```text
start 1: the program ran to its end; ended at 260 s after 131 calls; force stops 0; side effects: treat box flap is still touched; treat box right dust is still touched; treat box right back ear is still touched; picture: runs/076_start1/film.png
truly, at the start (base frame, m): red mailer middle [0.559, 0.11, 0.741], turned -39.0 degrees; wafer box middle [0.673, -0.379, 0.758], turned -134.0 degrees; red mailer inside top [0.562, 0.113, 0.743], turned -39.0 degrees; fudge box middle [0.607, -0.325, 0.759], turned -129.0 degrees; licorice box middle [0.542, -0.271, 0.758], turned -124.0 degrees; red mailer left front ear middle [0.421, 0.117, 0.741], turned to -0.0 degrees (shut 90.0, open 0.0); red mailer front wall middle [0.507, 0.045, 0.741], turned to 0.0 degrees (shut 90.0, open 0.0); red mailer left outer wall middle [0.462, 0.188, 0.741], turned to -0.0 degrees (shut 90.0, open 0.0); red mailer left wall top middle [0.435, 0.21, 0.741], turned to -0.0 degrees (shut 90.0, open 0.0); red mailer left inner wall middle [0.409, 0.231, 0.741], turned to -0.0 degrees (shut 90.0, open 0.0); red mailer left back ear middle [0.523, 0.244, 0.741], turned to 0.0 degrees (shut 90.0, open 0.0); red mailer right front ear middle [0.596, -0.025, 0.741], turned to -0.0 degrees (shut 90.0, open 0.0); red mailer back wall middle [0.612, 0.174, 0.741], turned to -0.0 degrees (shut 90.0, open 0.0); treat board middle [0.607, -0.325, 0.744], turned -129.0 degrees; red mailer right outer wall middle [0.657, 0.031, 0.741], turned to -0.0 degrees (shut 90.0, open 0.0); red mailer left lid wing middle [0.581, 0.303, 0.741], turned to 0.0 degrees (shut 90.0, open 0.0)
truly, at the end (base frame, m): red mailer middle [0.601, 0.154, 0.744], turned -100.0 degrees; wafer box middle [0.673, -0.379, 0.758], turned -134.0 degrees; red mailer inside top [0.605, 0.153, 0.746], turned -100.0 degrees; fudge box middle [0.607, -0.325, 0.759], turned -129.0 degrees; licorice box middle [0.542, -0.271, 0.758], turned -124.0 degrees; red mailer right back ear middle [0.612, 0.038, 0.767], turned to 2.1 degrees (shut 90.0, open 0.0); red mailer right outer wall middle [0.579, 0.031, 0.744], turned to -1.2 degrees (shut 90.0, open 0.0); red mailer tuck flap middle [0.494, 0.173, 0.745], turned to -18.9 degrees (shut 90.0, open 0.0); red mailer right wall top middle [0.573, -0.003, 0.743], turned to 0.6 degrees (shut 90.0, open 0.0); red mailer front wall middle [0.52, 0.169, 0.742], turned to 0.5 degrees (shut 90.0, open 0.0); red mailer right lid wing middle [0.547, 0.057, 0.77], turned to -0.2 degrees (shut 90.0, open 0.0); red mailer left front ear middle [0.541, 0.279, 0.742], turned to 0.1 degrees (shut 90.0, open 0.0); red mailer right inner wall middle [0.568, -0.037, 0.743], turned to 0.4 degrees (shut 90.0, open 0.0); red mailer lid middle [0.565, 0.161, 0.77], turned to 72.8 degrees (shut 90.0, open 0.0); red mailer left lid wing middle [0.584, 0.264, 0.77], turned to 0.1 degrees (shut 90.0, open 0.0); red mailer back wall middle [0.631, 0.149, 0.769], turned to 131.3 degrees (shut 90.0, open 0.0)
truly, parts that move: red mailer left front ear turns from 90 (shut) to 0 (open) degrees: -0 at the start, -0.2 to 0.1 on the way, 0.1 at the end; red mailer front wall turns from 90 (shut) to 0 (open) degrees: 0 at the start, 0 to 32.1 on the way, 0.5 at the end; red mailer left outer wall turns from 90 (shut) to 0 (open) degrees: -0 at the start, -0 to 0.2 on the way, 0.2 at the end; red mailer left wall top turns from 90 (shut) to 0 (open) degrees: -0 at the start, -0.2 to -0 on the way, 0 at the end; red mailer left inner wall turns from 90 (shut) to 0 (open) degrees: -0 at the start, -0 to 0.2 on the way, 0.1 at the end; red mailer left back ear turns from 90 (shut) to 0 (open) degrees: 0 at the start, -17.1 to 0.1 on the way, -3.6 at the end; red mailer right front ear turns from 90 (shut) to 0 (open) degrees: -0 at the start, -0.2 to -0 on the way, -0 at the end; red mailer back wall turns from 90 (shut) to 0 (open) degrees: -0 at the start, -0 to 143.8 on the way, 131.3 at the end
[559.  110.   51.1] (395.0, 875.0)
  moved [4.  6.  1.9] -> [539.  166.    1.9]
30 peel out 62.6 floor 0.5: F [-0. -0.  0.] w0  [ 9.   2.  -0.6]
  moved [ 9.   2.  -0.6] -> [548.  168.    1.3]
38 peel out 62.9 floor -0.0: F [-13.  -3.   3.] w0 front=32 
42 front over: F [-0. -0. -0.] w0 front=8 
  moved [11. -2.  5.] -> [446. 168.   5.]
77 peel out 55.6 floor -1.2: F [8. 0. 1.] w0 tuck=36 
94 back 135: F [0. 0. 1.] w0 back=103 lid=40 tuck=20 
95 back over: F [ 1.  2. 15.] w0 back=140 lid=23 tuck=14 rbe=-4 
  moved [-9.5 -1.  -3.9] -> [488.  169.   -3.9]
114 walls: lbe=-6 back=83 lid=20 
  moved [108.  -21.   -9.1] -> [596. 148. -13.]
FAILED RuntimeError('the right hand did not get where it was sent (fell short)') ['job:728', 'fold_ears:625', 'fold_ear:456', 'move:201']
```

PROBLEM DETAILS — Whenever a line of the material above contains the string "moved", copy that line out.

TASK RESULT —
  moved [4.  6.  1.9] -> [539.  166.    1.9]
  moved [ 9.   2.  -0.6] -> [548.  168.    1.3]
  moved [11. -2.  5.] -> [446. 168.   5.]
  moved [-9.5 -1.  -3.9] -> [488.  169.   -3.9]
  moved [108.  -21.   -9.1] -> [596. 148. -13.]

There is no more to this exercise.